I have been on the same boat as you, and one of the positives of being in a controlling/abusive relationship is you recognize the first signs in future. You are NOT being oversensitive and I would ditch the guy. Good on you for noticing this early on. Take care of yourself x

WhatTheWatersShowedMe · 12/07/2019 15:04

He's negging you. It's not a good sign. Tell him "I don't want you to contact me again." and block him.

Well done for spotting the red flags. Next time, it might be a good idea to date someone further afield so if he turns out to be an asshat it's less likely you'll run into them.

Grumpelstilskin · 12/07/2019 15:05

Eeek, he lives in the same building! Ordinarily, I would block and totally ignore but as much as it pains me, you might have to consider damage limitations to minimise any drama and fallout so close on your door step. Then again, I would personally just message him that he is dumped because you don't agree with his reasoning there.. But then, I am a smartarse Grin

TeaForTheWin · 12/07/2019 15:07

Nope, ruuuun! He's another 'one of them'. I love the ones that make everything a debate because they show themselves through that early on. Narcissistic. Trust your gut. And your friend could do with educating herself on red flags if she actually thinks turning everything into an argument (especially things YOU know about like your dancing) isn't one.

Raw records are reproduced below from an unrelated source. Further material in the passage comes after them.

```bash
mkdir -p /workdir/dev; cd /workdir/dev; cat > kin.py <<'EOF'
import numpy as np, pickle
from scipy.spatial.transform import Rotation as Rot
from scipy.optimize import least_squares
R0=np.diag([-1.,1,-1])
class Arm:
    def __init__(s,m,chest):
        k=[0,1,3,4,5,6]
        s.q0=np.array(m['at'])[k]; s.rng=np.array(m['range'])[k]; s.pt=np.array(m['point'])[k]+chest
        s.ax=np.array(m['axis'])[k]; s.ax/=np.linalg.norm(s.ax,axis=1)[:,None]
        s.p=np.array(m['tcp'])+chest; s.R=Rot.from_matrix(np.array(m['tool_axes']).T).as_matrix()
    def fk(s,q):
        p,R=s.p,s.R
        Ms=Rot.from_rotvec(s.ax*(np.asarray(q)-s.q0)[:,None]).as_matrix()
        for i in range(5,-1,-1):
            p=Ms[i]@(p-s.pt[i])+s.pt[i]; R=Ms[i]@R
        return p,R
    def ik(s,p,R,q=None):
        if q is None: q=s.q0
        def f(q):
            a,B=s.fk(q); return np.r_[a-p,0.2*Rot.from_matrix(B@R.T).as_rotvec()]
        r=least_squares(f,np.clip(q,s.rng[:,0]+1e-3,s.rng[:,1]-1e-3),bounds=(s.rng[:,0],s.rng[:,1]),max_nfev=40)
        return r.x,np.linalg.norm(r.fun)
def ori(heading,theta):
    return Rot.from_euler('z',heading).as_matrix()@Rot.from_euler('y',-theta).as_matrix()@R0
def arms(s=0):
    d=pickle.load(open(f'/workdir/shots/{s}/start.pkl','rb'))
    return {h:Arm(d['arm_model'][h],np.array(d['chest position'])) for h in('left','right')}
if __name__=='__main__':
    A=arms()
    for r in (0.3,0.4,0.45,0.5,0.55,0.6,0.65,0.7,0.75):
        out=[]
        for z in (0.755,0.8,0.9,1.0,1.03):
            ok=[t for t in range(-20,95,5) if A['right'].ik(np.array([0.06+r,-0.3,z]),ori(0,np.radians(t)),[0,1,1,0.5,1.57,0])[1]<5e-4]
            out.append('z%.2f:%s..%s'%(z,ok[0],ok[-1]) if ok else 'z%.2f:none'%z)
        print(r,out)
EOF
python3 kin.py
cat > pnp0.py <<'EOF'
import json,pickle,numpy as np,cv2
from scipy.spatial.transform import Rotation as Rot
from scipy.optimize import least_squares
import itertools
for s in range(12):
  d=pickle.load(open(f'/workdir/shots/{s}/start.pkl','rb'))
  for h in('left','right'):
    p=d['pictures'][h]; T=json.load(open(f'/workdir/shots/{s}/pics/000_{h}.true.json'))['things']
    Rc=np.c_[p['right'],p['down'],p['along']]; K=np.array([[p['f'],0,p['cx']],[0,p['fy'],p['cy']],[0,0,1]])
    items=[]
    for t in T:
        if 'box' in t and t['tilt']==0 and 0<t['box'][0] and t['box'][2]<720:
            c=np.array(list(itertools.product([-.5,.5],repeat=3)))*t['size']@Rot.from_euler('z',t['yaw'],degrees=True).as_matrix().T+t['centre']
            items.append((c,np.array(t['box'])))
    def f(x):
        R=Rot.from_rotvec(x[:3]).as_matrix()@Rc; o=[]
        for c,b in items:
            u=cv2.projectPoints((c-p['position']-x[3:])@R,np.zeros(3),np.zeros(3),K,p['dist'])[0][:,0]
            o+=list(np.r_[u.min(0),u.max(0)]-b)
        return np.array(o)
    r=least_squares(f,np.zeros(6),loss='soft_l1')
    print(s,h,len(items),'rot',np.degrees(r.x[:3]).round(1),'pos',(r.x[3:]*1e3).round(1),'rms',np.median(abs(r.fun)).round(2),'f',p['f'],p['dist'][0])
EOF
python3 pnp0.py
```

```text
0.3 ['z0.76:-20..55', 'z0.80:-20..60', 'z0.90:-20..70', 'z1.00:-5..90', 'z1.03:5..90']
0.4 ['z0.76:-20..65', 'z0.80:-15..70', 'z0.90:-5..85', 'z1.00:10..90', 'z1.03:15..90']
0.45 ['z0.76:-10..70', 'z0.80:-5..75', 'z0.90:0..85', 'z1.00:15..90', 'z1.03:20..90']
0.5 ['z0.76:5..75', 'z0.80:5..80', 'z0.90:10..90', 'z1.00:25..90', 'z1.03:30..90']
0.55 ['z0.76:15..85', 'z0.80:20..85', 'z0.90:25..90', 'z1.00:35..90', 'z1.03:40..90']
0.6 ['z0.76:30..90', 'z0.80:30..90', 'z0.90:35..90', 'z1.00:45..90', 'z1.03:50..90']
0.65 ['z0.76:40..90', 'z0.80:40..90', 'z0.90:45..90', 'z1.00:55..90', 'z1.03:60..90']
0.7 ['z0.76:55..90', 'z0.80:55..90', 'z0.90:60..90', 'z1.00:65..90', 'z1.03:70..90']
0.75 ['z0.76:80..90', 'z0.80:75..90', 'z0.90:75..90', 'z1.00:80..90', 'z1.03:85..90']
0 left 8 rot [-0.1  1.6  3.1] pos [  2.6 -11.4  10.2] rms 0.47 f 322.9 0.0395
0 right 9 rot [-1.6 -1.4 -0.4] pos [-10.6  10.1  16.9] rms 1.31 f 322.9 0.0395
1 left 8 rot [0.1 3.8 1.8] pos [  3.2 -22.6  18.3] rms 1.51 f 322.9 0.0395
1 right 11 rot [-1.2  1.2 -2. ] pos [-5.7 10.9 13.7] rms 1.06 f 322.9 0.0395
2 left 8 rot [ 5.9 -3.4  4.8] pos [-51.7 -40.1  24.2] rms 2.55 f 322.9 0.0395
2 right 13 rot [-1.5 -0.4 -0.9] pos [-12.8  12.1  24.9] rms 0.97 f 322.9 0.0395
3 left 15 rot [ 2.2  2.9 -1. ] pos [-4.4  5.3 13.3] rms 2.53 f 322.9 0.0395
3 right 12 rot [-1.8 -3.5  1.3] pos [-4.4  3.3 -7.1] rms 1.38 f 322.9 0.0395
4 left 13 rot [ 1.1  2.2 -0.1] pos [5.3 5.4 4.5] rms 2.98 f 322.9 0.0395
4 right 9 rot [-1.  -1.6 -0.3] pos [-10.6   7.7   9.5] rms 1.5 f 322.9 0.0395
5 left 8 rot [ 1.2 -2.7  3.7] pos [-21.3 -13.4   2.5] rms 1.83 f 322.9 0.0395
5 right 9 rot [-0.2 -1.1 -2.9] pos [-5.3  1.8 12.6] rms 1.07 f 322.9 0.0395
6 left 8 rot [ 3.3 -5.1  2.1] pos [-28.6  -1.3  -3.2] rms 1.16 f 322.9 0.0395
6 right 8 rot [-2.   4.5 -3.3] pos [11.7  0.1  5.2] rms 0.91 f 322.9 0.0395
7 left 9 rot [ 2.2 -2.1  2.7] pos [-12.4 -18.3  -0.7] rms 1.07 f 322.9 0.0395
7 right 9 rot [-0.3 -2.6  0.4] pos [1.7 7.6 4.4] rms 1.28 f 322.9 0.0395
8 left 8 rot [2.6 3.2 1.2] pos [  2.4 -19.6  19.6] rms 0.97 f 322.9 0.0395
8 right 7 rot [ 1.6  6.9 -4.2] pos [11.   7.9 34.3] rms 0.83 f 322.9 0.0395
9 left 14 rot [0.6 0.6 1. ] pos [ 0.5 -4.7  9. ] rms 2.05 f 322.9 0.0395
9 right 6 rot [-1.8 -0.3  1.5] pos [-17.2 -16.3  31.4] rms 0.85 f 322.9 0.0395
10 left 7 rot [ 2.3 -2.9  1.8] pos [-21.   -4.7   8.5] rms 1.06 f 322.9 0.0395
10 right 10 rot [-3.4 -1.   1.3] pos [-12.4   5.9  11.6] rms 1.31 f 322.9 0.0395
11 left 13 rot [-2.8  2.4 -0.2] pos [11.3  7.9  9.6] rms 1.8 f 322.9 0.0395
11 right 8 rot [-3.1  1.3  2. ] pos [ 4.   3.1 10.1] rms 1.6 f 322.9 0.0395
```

Idontwanttotalk · 12/07/2019 15:13

Dump him. He is not a nice guy and you aren't ready to date again. You need to have therapy and ensure you don't go from one abusive relationship to another.

You are recoognising the red flags so that is a step in the right direction...but you are then doubting yourself due to your previous experience.

Spend time in therapy and just enjoy the single life for now until you can trust your feelings.